Wednesday, December 28, 2005

Another Tuesday Night

It's actually very early Wednesday morning.

Well, 4 out of 5 people in my house are now either sick or getting sick. I'm not sure who started it, but within the space of an hour I had one complaint of a super-sore throat, and then a coughing baby, and then my throat started to hurt. I don't like the sound of baby Decaf's cough - I hate when the kids are sick :(

I also hate being sick at the same time. That really sucks. However, I guess this explains why I was roasting hot when it was only 68 degrees in the house, and why I was so tired last night and today. Nice. Shit. I hate the sound of that sweet little baby's cough. :(

What sucks for me is that I can't take cold medicine of any kind. There is only one medicine I can take - and that's mucinex, which only makes everything really loose in a head or chest cold - doesn't stop coughing or make it hurt less, though. I'd really, really like to wake up tomorrow and not be sick. Like a 12 hour bug or something - that would be doable.

So anyway, I talked to my sister and my mom about the email that Grande sent to his dad on the 15th (posted below), and both of them think I should sit down and have a talk with him. Yeah, like that would do any-fucking-thing. When we attempt to talk to him he just shuts off completely, or yells then gets up and walks away. If we 'make' him stay sitting and try to force him to listen or talk he really does just totally shut down completely. I'm sure that's what would happen - and God, if he found out I read his email he'd freak out and never talk to me again. However, I'm his mom - I get to read his email if I want to. If he doesn't like that he could always feel free to move out when he's 18 and pay for his own internet connection.

Short Decaf is crying now. That happens when he can't suck his thumb because his nose is stuffy. It's gonna be a long next few days. Shit. I feel so bad for him. I hope I still have his cold medicine. I know I have baby advil, at least.

So - 4 more days left of regular eating before Venti and I start on the Atkins diet. I'm actually looking forward to it. There's nothing I really want in the next 4 days except for that Mongolian BBQ stuff I love so much from the mall - and I could actually have that on the diet if I didn't put noodles in it. Lucky me. That and curry chicken should make it easy to stay on the diet. :) Ya get a tad sick of eggs and tuna after a few days. Really sick of it.

I just wanna look like Angelina Jolie...is that too much to ask???

Actually, if we're being honest - I'd rather have Tea' Leoni's figure than Angelina's. With my face and her abs I think I'd be one hot chick. :) Obviously, from seeing the movie Spanglish, she must do some SERIOUS fucking yoga. This brings me to another point...

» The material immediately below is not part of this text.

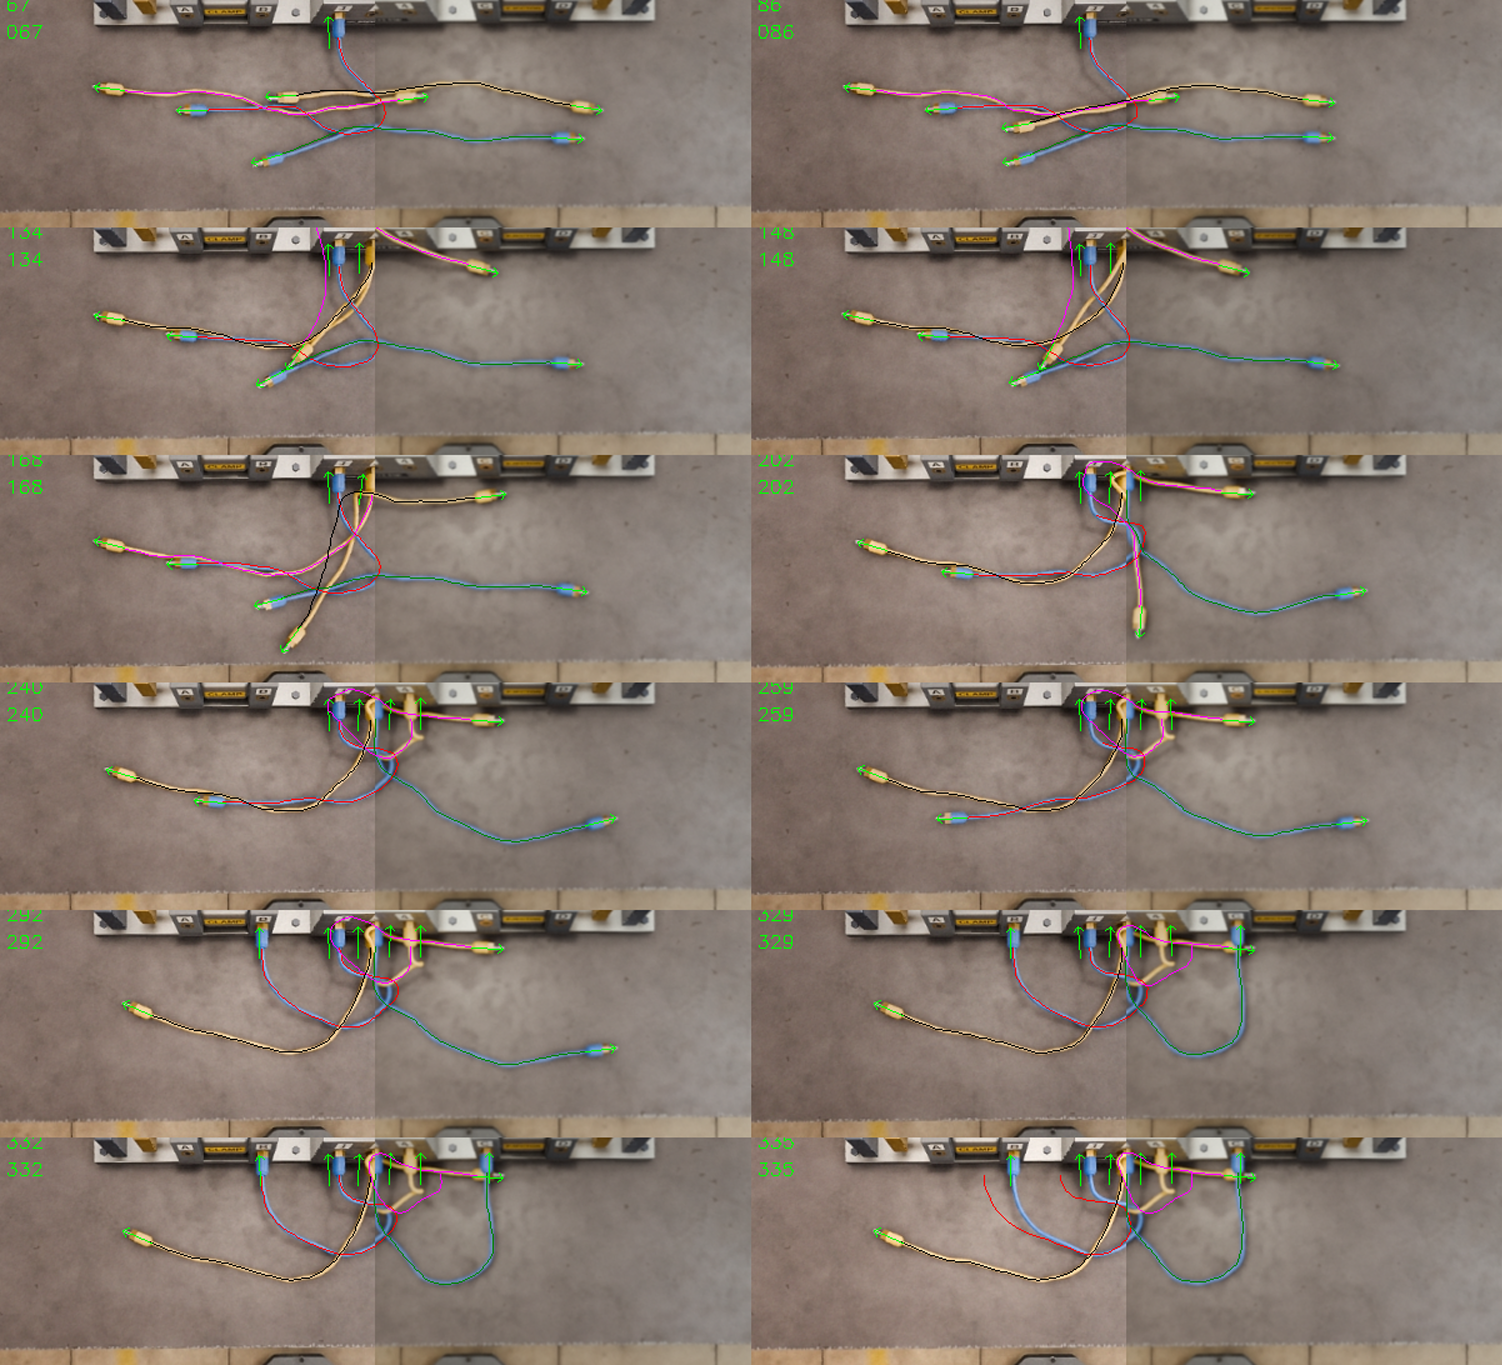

I really want to start doing yoga. I have a big collection of yoga-for-beginners videos. The problem is that I never have ANY privacy to do them - and I'm not about to do it in front of anyone other than the baby. So, what do I do? My bedroom is tiny - so I can't put a tv and vcr in there and do it. My basement is scary - so that's out. I guess the answer is that if I wanted to do yoga badly enough that I wouldn't care who saw me. However - as logical as that sounds - I'm way to fucking embarrassed about my weight to let the kids or Venti see me doing yoga. HOWEVER (again) - I REALLY fucking want to do it! Ugh. Maybe this is something I need to work out in therapy. :)

I wonder if I'm the only person in the entire history of the world who is actually looking forward to going to therapy? I mean - it gives me a little bit of hope that maybe I will actually be able to get over some of my phobias and panic attacks, and lead a more normal life. God, that sounds good. Just being able to walk for exercise without being terrified of my heart would be a life altering event! You can't even begin to imagine what that would do for my self-esteem. (Through the roof.)

So anyway - four days until the Atkins diet goes into effect. That also means I have to actually eat 3 meals a day and like 2 snacks or something - and how gross does THAT sound? Eating five times a day just is so not me. I think you have to do it though or the diet doesn't work like it's supposed to...something about eating regularly keeping your metabolism going faster. *sigh* Ick. I can't imagine waking up and eating breakfast right away - that's just gross.

Oh - and Venti doesn't think we should weigh ourselves but like once a month or something. That's just torture. He thinks, and I agree, that we will have to be on the diet for 18 months before we both hit our goal weights. So - June of 2007 I guess I'll look like I did when I was 20. That's a good thing - at least I wasn't ugly. I mean - you can undo fat, but you can't undo ugly - well, not without a lot of money, anyway.

Well - I guess this is enough blathering for one night.